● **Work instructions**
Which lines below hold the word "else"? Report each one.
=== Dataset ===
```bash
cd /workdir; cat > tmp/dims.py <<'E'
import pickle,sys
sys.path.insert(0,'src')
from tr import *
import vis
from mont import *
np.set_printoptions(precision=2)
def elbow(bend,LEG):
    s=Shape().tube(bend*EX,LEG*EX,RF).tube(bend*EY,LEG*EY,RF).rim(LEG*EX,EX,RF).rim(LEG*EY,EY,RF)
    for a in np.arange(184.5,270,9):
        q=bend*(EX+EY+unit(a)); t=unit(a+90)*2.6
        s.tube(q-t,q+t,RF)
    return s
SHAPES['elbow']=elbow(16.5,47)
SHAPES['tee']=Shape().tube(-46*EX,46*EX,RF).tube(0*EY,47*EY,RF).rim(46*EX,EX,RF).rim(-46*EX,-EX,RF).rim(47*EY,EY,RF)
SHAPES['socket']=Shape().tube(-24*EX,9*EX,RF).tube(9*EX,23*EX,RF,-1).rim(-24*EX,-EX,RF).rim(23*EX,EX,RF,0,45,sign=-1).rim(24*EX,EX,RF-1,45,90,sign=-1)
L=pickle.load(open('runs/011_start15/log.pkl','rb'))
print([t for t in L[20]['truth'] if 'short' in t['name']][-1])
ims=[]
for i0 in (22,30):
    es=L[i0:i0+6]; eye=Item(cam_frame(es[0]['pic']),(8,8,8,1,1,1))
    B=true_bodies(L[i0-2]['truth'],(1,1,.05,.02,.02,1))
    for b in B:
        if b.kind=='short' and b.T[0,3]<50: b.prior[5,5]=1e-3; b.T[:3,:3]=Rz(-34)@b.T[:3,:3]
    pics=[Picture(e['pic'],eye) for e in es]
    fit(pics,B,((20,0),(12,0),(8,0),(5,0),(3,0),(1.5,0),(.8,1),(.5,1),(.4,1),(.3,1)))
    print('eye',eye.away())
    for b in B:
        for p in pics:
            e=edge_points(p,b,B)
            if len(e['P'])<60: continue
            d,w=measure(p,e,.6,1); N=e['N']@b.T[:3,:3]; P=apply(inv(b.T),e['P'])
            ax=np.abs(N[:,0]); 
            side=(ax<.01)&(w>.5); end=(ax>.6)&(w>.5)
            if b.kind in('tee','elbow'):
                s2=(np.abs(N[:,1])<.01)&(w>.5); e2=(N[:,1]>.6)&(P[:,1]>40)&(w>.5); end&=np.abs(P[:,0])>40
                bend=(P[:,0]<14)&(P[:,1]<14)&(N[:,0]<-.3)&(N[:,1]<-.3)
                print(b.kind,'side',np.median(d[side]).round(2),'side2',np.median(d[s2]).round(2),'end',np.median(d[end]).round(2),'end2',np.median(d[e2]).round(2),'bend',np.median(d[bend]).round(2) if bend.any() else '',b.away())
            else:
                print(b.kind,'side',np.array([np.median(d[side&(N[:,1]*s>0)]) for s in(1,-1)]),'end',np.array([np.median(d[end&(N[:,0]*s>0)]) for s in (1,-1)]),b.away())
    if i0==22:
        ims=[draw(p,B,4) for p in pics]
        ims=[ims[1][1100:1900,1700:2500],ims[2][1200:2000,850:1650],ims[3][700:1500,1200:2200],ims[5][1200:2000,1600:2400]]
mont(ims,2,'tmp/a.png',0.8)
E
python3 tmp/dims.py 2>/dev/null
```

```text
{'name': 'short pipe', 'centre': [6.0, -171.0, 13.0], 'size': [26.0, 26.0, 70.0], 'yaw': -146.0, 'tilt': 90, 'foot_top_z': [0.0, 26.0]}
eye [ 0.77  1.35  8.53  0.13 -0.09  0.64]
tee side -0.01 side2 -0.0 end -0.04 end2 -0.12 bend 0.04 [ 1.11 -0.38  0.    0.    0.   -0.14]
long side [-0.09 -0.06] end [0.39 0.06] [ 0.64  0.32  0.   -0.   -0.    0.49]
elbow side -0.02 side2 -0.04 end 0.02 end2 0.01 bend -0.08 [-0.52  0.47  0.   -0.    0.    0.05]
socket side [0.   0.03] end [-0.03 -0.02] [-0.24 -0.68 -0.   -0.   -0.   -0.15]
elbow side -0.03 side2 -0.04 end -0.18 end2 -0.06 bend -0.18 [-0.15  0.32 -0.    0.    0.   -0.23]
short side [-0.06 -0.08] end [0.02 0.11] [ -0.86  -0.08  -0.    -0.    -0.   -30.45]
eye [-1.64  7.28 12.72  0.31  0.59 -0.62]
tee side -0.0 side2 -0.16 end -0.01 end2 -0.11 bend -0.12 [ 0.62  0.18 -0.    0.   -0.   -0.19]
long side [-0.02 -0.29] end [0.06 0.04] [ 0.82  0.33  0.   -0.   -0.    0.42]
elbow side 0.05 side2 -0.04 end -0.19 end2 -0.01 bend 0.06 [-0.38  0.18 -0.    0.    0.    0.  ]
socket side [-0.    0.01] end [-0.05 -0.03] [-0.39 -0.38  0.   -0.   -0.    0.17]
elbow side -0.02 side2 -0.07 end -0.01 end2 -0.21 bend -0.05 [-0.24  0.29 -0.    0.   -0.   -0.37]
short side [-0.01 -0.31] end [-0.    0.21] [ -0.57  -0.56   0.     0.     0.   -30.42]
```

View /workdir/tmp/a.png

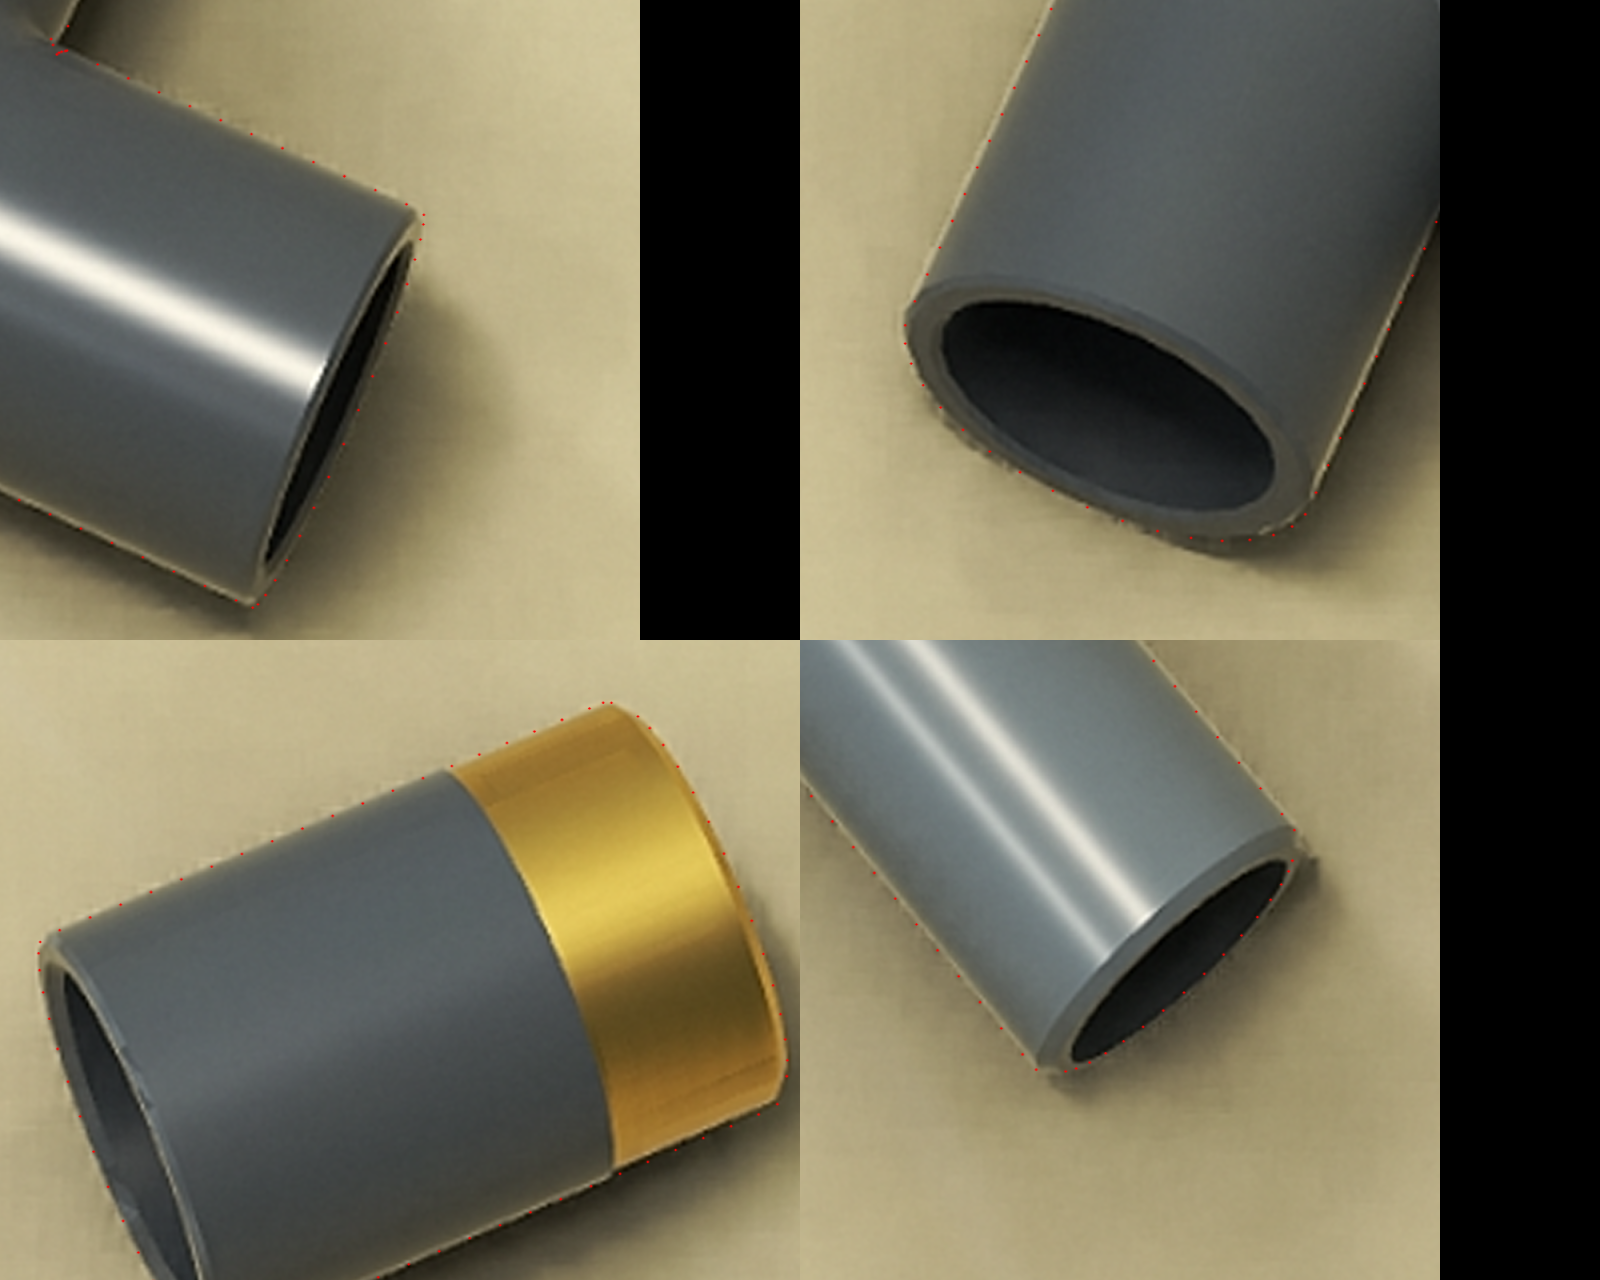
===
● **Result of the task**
                print(b.kind,'side',np.median(d[side]).round(2),'side2',np.median(d[s2]).round(2),'end',np.median(d[end]).round(2),'end2',np.median(d[e2]).round(2),'bend',np.median(d[bend]).round(2) if bend.any() else '',b.away())
            else:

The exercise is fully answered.